Di antara yang tercantum di sana adalah penuturan Salamah: “…aku terus berada pada posisiku sampai akhirnya aku melihat pekuda-pekuda Rosululloh Shollallohu ‘Alaihi wa Sallam yang berada di celah-celah pohon.” Ia melanjutkan: “Ternyata yang paling depan adalah Al-Akhrom Al-Asadi, disusul di belakangnya Abu Qotadah Al-Anshori.” Salamah melanjutkan, “Kemudian kupegang tali kekang kuda Al-Akhrom.” Salamah berkata lagi, “Merekapun lari mundur, aku katakan, ‘Wahai Akhrom, waspadailah mereka, jangan sampai mereka menghadangmu sebelum Rosululloh Shollallohu ‘Alaihi wa Sallam dan para shahabatnya datang.” Al-Akhrom berkata, “Wahai Salamah, jika engkau beriman kepada Alloh dan hari Akhir serta tahu bahwa surga dan neraka itu benar, maka jangan halangi antara diriku dan kesyahidan.” Salamah berkata, “Akhirnya kulepaskan ia, kemudian ia bertemu berhadapan dengan Abdurrohman, Abdurrohman berhasil menikam dan membunuhnya. Kemudian Abu Qotadah, pekuda Rosululloh Shollallohu ‘Alaihi wa Sallam mengejar Abdurrohman dan berhasil menikan dan ganti membunuhnya. Maka demi Dzat yang telah memuliakan wajah Muhammad, aku benar-benar mengikuti mereka, aku kejar dengan kakiku sampai aku tidak melihat di belakangku ada para shahabat Muhammad Shollallohu ‘Alaihi wa Sallam, tidak juga debunya sedikitpun. Hingga tibalah sebelum matahari tenggelam, mereka belok ke sebuah lembah yang di sana ada mata air, namanya Dzû Qorod, untuk minum darinya karena mereka kehausan.” Salamah berkata, “Kemudian mereka melihat diriku yang mengejar di belakang mereka, maka akupun mengusir mereka dari mata air tersebut sehingga mereka tidak jadi minum satu tetespun dari sana.” Di dalamnya termasuk sabda Nabi Shollallohu ‘Alaihi wa Sallam, “Sebaik-baik penunggang kuda kita hari ini adalah Abu Qotadah, dan sebaik-baik pasukan pejalan kaki kita adalah Salamah.”

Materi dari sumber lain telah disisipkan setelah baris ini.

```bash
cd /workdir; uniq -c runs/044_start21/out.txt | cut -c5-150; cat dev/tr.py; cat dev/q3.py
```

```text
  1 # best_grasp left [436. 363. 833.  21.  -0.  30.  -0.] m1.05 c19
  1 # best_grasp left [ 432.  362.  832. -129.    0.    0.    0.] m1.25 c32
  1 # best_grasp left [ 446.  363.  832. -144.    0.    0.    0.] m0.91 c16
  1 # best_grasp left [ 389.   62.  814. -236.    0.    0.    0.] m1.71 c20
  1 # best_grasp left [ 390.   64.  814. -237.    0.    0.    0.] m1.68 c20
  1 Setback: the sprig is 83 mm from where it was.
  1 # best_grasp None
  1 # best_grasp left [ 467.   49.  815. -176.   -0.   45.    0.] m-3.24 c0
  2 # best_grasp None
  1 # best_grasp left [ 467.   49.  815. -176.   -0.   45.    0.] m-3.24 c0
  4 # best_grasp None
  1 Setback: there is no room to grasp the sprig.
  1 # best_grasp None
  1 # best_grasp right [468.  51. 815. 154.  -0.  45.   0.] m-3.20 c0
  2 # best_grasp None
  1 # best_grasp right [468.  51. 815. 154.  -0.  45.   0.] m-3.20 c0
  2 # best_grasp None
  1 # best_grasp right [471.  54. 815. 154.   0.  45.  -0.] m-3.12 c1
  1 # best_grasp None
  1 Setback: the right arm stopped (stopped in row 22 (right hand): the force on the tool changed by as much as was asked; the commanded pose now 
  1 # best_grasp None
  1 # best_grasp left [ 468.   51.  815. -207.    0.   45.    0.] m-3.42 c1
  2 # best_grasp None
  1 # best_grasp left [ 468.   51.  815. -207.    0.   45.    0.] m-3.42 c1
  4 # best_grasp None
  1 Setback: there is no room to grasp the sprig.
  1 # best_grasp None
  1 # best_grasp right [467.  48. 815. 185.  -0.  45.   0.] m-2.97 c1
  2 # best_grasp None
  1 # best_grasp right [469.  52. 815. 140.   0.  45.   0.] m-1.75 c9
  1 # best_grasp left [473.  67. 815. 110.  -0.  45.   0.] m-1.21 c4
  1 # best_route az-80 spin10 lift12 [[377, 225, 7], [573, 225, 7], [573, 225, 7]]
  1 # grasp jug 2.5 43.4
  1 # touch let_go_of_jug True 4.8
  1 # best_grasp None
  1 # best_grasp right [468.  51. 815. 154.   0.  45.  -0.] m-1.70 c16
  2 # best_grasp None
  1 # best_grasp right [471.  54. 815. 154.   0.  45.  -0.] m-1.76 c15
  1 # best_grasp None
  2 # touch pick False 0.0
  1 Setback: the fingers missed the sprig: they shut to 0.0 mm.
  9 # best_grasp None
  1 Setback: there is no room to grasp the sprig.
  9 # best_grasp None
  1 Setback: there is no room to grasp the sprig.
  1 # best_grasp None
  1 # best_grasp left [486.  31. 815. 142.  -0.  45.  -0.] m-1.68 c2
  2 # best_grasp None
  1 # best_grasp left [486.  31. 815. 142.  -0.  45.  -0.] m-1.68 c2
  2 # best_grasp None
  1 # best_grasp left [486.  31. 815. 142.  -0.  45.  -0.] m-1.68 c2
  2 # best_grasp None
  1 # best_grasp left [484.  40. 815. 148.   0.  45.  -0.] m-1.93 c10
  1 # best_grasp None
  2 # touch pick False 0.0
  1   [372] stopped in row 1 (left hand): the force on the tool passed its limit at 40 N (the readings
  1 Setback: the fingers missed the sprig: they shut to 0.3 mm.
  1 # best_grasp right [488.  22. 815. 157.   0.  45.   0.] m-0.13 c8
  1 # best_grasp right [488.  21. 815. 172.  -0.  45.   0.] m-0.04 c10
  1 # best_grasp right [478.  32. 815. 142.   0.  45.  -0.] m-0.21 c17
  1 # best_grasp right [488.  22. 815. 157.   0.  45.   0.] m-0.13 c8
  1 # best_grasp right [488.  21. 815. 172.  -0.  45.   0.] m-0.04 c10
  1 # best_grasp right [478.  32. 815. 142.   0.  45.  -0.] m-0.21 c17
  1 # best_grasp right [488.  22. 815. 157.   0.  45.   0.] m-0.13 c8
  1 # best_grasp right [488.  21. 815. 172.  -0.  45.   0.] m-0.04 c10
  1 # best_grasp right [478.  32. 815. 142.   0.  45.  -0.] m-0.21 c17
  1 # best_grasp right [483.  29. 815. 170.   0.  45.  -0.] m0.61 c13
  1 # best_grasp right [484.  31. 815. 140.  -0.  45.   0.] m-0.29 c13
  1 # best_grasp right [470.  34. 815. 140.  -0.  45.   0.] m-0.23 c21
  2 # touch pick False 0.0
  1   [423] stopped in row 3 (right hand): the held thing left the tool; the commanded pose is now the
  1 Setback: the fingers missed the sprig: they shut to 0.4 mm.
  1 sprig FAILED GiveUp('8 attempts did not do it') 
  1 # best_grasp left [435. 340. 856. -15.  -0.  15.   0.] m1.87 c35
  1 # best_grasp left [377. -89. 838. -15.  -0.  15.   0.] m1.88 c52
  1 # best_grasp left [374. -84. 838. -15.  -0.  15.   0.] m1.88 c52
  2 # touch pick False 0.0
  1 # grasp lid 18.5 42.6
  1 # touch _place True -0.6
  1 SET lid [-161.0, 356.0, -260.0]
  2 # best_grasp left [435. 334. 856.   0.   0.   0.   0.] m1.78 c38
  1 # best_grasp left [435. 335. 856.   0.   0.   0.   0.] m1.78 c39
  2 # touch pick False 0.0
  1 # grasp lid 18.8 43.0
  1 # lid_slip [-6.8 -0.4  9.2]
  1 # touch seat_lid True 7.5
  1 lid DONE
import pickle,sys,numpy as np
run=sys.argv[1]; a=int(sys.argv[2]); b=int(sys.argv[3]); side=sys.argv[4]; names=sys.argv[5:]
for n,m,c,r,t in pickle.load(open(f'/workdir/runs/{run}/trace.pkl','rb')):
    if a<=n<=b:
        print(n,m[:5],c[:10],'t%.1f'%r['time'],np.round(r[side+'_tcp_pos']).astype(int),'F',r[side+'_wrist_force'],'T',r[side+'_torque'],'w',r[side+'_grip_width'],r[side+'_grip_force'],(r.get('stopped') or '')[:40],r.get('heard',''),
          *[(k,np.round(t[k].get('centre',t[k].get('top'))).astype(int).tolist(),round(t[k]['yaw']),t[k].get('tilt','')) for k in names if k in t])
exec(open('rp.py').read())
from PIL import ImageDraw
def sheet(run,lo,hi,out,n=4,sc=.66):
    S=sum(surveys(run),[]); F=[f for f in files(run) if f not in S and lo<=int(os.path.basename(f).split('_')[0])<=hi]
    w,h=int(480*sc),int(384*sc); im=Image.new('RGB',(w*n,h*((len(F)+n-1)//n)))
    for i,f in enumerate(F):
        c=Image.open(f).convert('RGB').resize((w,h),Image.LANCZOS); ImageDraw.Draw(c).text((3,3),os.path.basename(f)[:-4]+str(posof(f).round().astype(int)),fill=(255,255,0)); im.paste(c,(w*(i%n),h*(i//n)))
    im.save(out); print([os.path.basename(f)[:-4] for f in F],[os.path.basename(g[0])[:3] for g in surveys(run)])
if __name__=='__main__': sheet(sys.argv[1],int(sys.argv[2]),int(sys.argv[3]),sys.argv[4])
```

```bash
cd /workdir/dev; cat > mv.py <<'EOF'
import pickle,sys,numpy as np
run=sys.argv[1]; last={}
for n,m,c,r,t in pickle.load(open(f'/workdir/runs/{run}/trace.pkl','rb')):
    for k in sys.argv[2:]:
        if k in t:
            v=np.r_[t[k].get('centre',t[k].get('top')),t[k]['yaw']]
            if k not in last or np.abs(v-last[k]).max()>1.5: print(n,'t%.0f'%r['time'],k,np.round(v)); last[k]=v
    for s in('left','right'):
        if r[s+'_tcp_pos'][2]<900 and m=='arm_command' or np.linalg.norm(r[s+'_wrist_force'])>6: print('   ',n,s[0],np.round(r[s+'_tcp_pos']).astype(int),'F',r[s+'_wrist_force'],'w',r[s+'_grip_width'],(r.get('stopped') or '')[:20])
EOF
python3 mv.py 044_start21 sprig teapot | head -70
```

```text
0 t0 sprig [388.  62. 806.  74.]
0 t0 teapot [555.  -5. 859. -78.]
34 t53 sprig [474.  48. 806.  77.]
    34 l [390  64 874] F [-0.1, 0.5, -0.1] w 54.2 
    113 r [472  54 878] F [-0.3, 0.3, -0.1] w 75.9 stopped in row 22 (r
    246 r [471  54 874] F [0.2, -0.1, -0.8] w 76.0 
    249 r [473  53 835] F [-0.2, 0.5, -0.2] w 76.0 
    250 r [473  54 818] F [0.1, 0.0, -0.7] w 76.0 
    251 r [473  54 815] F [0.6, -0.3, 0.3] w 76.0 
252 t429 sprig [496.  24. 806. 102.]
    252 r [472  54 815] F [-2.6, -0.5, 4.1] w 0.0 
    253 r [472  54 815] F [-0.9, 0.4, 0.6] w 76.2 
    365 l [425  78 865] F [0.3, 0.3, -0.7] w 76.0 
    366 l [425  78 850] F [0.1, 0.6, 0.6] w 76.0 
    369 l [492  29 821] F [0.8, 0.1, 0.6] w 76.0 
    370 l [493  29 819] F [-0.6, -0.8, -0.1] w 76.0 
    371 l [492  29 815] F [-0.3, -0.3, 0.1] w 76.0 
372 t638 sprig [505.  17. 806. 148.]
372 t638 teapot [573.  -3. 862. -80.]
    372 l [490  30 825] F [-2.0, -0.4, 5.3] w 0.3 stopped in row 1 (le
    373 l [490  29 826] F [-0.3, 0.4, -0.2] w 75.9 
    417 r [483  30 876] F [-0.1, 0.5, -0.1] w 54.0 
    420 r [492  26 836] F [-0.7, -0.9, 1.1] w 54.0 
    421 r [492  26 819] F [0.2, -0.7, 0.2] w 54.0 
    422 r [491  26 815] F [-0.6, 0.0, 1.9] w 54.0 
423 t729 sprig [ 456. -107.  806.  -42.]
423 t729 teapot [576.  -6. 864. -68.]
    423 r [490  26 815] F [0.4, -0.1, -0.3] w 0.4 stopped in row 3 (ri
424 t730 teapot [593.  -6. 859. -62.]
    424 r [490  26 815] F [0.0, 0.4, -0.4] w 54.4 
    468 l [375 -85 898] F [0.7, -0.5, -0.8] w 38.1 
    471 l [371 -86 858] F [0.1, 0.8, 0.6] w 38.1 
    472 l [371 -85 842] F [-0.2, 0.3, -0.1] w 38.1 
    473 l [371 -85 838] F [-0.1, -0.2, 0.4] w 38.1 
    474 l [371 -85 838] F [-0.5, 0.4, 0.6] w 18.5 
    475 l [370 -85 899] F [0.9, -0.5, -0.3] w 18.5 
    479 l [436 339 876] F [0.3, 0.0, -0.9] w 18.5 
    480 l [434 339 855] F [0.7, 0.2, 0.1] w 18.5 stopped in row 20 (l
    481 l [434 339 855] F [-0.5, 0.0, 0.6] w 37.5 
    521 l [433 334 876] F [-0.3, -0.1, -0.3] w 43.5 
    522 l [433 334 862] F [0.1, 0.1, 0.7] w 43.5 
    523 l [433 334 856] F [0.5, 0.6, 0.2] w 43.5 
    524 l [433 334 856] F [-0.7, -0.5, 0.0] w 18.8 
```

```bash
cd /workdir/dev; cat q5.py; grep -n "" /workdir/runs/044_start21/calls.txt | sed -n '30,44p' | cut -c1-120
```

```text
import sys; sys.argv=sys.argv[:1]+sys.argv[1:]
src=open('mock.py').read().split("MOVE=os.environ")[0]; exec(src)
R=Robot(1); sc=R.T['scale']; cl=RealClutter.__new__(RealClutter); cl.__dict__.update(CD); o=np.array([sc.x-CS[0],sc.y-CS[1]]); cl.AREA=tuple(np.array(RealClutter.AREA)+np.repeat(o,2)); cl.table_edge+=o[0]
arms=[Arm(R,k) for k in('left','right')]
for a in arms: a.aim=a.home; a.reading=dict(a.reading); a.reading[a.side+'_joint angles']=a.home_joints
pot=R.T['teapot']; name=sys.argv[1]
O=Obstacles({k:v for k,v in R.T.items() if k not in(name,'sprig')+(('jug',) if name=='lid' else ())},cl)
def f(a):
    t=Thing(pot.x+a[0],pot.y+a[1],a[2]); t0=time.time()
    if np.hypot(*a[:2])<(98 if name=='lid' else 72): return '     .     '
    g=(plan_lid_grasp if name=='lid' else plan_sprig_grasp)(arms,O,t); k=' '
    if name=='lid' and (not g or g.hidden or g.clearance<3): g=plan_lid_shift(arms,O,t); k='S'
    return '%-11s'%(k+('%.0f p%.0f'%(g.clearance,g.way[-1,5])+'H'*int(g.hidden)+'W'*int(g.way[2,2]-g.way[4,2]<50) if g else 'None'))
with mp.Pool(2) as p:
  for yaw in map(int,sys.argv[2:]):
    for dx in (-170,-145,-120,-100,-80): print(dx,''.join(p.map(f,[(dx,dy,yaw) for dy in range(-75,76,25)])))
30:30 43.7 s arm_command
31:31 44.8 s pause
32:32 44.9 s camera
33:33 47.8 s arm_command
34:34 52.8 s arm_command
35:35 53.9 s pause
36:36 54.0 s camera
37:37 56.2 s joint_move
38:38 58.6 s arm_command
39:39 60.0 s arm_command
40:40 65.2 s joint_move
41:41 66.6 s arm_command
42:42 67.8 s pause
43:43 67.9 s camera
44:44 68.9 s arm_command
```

Hadits ini juga disebutkan Imam Ibnun Nuhâs Ad-Dimyâthî dalam kitabnya Masyâri‘ul Asywâq ilâ Mashôri‘il ‘Usysyâq fî Fadhô’ilil Jihâd dalam bab yang beliau beri judul: Keutamaan seorang diri yang pemberani atau kelompok yang sedikit menceburkan diri ke dalam jumlah yang banyak karena mengharapkan kesyahidan dan ingin merugikan musuh. Kemudian beliau mengatakan, “Di dalam hadits shohih ini terdapat dalil yang sangat tepat akan kebolehan seorang diri menyerang golongan musuh yang banyak meskipun ia bisa pastikan dirinya bakal terbunuh, jika ia melakukan hal itu ikhlas dalam rangka mencari kesyahidan sebagaimana dilakukan Al-Akhrom Al-Asadi ra dan Nabi Shollallohu ‘Alaihi wa Sallam tidak mencela hal itu serta tidak melarang sahahabat melakukan seperti tindakannya. Bahkan dalam hadits ini terdapat dalil disunnahkannya dan keutamaan perbuatan ini, sebab Nabi Shollallohu ‘Alaihi wa Sallam memuji Abu Qotadah dan Salamah tindakan mereka berdua sebagaimana disebutkan, padahal mereka berdua maju menghadapi musuh sendirian dan tidak menunggu sampai kaum muslimin datang.”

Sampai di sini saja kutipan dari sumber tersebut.